Мало о ком из безвременно ушедших режиссеров было сказано столько горьких и гордых слов, как о 53-летнем Жаке Беккере, умершем 21 февраля 1960-го, через несколько минут после завершения перезаписи своего последнего шедевра «Дыра». Начинающий режиссер Годар воздал ему воинские почести: «Подобно Мольеру, Жак Беккер пал на поле неслыханной и чудовищной битвы: битвы художественного творчества <…> Уже больной, он был как никогда красив. Он говорил мне о "Трех мушкетерах". Внезапно я понял. Черные усы, поседевшие волосы — то был д’Артаньян из "Двадцать лет спустя"». Старый поэт экрана Жан Ренуар сквозь слезы пророчил: «Когда-нибудь, в будущем, [его] кадры вызовут улыбку одобрения на устах юной пары, заблудившейся в синематеке: "А фильм ничего... Кто автор? — Значит, есть автор?.. — Конечно. Его зовут Жак Беккер"».

Фото: Paris Film Productions

Фото: Paris Film Productions

Оба были правы. Беккер улыбается с небес в мушкетерские усы. Его фильмы оказались уникальным воплощением полноты жизни не только на безрыбье павильонного «папиного кино» 1950-х. До сих пор первые же кадры «Золотой каски» (1952) ошеломляют: перед зрителями и не экран вовсе, а окно, распахнутое в мир. Это абсолютная антитеза не менее гениальной и безвоздушной «Дыре», где действие замкнуто в камере тюрьмы Санте. «Золотая каска» говорит на языке света и тени, омывающих остров Гранд-Жатт на Сене, излюбленное место танцулек апашей — пролетарской шпаны предместий, приводивших в ужас и восторг парижских буржуа начала XX века. На языке вальса, в котором кружится лучшая плясунья Бельвиля, гордая бандитская маруха Мари (Симона Синьоре), прозванная за свою великолепную шевелюру, конечно же, никакой не «Золотой каской», но «Золотым шлемом». На языке тела и лица прекрасной как никогда Синьоре в расцвете юной, тяжелой, беспощадной, как смертный приговор, красоты.

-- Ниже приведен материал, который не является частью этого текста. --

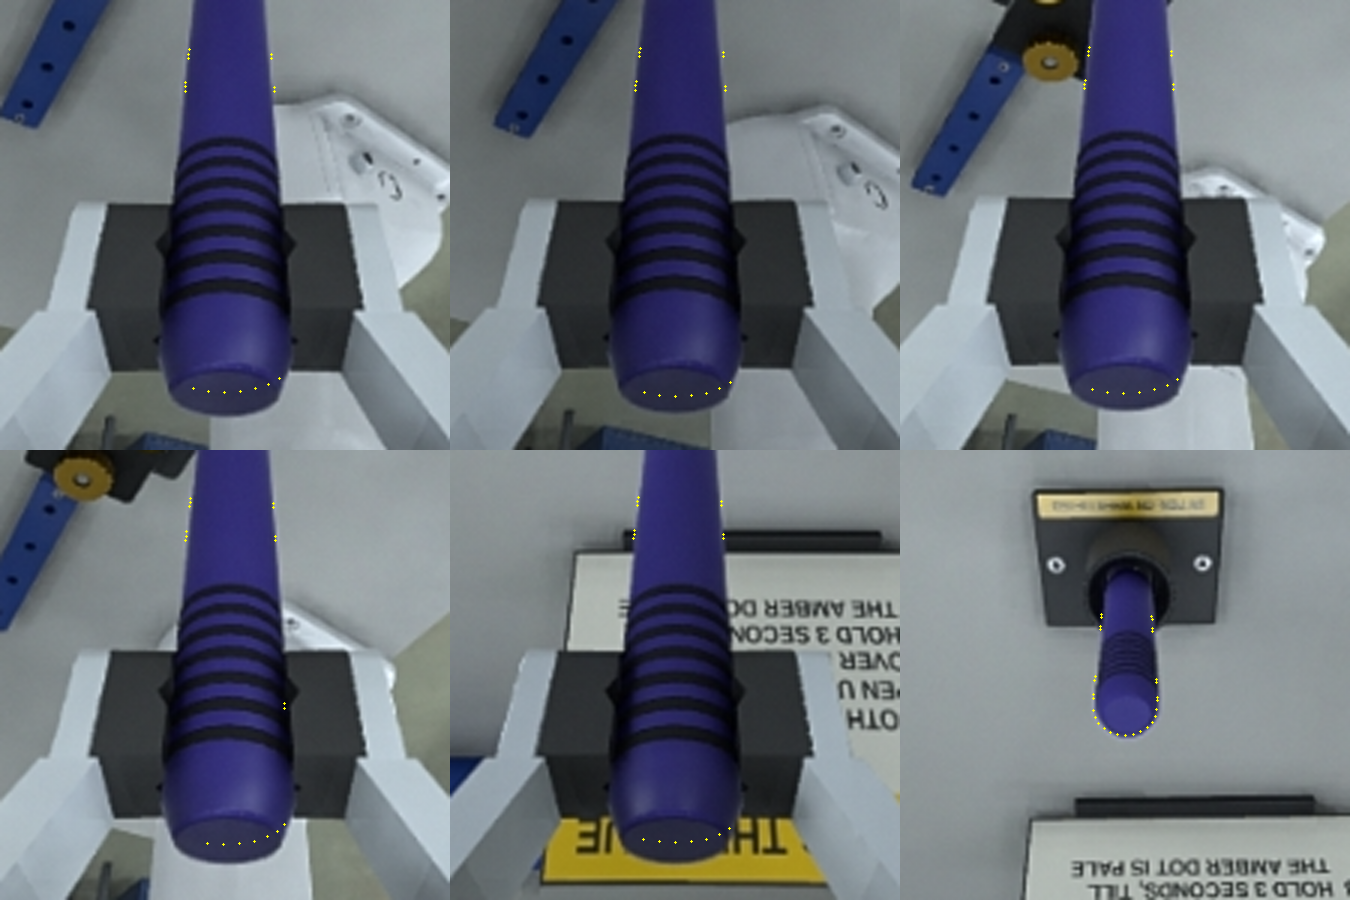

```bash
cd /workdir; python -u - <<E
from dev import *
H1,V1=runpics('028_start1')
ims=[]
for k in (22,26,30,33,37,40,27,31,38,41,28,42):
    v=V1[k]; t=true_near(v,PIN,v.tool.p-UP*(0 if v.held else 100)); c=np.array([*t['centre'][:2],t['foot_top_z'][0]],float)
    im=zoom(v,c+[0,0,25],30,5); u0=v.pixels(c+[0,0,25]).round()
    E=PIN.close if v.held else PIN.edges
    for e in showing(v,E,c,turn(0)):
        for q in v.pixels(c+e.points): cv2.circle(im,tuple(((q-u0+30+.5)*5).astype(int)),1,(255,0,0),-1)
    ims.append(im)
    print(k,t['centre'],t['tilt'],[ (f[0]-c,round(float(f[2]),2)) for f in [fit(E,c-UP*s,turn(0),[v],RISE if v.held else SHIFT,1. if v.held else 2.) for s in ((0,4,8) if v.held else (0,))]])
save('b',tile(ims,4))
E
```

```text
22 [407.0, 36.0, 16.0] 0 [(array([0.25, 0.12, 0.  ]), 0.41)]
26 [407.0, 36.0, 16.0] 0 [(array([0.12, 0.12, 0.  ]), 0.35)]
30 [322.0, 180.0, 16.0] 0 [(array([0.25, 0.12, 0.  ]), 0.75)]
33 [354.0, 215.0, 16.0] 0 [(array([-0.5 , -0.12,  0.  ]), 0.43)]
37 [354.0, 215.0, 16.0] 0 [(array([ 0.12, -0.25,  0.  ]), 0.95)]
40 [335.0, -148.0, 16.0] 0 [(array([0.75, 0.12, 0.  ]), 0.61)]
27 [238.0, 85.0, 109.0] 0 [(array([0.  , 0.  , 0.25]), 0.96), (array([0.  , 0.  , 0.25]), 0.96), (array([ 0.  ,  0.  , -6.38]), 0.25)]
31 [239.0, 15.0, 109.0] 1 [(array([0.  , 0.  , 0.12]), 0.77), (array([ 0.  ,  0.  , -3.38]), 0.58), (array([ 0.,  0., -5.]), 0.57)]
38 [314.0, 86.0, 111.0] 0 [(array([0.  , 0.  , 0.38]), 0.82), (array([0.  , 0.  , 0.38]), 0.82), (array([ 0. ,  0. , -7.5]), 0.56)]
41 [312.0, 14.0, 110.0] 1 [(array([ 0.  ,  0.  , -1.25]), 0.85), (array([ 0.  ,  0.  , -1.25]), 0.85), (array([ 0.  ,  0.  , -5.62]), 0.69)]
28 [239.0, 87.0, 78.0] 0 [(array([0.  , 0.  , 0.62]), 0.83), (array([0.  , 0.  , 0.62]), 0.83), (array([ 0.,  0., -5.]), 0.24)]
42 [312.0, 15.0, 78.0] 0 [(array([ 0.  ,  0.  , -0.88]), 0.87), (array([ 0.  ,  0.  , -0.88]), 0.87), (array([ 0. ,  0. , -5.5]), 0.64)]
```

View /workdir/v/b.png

Годару принадлежит еще одно точное определение своего кумира. Перебирая режиссеров, делавших французские фильмы по-итальянски, по-нью-йоркски или по-венски, он заключал: «один только Жак Беккер был и остается французским по-французски». Французскость, если речь идет о ретрокино — а «Золотая каска» именно что ретрофильм, снятый задолго до рождения этого термина,— ассоциируется со стилизацией экранной «прекрасной эпохи» под живопись импрессионистов. Такая стилизация — штука нехитрая в силу киногеничности самого импрессионизма. Даже советский классик Марк Донской в «Надежде» (1973) отменно стилизовал сходку большевиков на прогулочном пароходике под Клода Моне. Но тайна Беккера в том, что он не стилизует. Его фильм — машина времени, переносящая в ту недавнюю эпоху, когда на холмах Бельвиля и Монпарнаса паслись козы и свиньи, кумушки выливали помои прямо на мостовую, а светская чернь щекотала себе нервы вылазками в кабаки, облюбованные апашами.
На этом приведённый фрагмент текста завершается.